Circadian and CLOCK-controlled regulation of the mouse transcriptome and cell proliferation

Affiliations
Comparative Study

Circadian and CLOCK-controlled regulation of the mouse transcriptome and cell proliferation

Brooke H Miller et al. Proc Natl Acad Sci U S A. .

Abstract

Circadian rhythms of cell and organismal physiology are controlled by an autoregulatory transcription-translation feedback loop that regulates the expression of rhythmic genes in a tissue-specific manner. Recent studies have suggested that components of the circadian pacemaker, such as the Clock and Per2 gene products, regulate a wide variety of processes, including obesity, sensitization to cocaine, cancer susceptibility, and morbidity to chemotherapeutic agents.

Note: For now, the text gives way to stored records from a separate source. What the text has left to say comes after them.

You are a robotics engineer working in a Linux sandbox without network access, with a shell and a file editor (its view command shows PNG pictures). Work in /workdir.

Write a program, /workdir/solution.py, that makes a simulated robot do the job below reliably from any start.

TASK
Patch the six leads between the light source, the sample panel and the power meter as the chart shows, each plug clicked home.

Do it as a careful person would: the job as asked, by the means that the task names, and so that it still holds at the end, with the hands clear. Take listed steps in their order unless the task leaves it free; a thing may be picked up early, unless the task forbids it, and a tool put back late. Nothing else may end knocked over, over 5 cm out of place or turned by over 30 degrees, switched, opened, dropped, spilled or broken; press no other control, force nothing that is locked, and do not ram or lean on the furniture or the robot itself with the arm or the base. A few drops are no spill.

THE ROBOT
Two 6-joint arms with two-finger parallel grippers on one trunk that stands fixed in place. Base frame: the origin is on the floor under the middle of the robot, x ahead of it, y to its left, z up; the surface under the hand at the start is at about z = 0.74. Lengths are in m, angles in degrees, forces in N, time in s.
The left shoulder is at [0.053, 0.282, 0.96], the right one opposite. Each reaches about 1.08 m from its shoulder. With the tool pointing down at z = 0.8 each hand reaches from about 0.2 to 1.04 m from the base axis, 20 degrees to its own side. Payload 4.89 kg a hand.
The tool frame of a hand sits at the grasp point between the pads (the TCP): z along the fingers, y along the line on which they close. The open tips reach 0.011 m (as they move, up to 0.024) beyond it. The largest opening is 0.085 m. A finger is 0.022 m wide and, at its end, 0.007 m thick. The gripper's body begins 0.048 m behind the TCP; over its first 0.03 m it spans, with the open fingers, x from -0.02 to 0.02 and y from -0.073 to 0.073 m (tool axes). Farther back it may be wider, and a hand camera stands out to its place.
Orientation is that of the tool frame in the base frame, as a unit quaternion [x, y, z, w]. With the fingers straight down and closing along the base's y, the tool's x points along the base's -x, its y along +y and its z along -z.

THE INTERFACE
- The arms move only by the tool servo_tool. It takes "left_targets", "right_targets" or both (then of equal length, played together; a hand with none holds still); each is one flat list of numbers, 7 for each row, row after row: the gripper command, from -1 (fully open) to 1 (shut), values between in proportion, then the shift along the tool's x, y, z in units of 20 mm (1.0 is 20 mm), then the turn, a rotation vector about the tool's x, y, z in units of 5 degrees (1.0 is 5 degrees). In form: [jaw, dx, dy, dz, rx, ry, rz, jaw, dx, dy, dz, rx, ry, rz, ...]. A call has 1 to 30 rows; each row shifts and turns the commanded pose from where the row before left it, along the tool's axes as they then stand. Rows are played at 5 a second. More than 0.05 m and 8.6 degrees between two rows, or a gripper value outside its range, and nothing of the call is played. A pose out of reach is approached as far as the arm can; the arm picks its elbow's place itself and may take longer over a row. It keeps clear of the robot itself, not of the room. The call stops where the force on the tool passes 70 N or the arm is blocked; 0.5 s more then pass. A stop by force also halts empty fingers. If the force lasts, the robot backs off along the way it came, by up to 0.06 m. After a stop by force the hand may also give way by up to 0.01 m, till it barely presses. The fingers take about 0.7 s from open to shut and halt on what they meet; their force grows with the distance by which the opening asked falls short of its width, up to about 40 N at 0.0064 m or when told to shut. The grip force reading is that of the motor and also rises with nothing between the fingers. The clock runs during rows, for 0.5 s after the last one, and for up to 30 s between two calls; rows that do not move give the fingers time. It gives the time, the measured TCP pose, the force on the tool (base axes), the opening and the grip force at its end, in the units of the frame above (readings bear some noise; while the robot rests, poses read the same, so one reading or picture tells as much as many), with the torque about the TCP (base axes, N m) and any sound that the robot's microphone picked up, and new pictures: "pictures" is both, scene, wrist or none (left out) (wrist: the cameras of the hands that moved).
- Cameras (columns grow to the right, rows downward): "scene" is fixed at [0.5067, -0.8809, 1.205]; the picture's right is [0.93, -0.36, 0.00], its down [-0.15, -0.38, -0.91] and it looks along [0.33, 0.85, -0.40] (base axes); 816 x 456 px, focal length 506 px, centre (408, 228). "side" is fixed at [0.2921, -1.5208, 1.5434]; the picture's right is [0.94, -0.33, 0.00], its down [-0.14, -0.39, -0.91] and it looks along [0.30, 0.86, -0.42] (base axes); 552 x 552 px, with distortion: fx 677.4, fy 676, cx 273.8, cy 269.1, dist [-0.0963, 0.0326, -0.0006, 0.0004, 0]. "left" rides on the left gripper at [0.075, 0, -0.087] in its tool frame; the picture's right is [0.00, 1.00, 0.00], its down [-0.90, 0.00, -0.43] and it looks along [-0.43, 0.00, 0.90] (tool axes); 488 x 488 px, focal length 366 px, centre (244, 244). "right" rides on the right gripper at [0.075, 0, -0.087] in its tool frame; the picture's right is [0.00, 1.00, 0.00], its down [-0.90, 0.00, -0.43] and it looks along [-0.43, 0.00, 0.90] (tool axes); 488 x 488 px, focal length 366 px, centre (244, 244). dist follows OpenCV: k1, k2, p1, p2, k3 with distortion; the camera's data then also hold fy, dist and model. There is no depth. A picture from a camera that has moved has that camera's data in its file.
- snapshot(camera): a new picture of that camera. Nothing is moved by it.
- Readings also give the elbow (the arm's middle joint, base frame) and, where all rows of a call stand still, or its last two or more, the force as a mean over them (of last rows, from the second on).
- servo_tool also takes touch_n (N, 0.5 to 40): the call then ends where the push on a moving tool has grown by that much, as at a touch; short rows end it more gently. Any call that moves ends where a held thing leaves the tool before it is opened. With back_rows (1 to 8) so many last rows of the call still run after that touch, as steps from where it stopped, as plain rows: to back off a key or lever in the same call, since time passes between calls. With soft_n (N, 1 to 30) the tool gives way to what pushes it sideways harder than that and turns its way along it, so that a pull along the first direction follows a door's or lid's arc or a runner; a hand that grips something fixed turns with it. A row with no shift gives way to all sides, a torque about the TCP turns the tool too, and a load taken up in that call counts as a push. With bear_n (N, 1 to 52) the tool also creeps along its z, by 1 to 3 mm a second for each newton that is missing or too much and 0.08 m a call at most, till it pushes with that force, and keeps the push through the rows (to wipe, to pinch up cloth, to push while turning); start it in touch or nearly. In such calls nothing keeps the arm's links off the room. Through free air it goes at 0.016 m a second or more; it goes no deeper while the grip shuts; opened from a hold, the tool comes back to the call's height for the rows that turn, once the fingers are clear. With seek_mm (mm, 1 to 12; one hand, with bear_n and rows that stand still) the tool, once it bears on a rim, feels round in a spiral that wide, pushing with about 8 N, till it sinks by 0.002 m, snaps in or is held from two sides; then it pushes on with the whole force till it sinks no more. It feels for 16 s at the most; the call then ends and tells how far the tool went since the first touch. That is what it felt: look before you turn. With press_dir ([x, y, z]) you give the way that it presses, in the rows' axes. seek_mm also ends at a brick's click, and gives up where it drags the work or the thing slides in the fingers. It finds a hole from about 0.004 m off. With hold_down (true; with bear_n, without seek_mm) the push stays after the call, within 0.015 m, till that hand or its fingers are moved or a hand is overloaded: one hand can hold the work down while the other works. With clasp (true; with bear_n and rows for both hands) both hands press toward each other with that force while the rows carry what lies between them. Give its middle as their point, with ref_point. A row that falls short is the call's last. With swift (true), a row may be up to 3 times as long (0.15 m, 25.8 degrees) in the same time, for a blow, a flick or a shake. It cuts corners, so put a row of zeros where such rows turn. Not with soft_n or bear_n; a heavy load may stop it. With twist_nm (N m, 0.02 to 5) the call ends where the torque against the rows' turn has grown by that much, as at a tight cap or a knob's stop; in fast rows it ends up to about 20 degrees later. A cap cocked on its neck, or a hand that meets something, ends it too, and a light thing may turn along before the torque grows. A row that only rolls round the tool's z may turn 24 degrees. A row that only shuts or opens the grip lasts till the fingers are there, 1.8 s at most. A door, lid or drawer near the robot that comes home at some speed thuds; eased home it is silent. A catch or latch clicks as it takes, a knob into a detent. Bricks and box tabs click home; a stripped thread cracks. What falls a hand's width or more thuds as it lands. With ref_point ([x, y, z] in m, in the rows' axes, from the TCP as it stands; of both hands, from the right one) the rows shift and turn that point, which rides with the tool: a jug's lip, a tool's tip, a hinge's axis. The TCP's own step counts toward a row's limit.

To identify a more complete cohort of genes that are transcriptionally regulated by CLOCK and/or circadian rhythms, we used a DNA array interrogating the mouse protein-encoding transcriptome to measure gene expression in liver and skeletal muscle from WT and Clock mutant mice. In WT tissue, we found that a large percentage of expressed genes were transcription factors that were rhythmic in either muscle or liver, but not in both, suggesting that tissue-specific output of the pacemaker is regulated in part by a transcriptional cascade. In comparing tissues from WT and Clock mutant mice, we found that the Clock mutation affects the expression of many genes that are rhythmic in WT tissue, but also profoundly affects many nonrhythmic genes. In both liver and skeletal muscle, a significant number of CLOCK-regulated genes were associated with the cell cycle and cell proliferation. To determine whether the observed patterns in cell-cycle gene expression in Clock mutants resulted in functional dysregulation, we compared proliferation rates of fibroblasts derived from WT or Clock mutant embryos and found that the Clock mutation significantly inhibits cell growth and proliferation.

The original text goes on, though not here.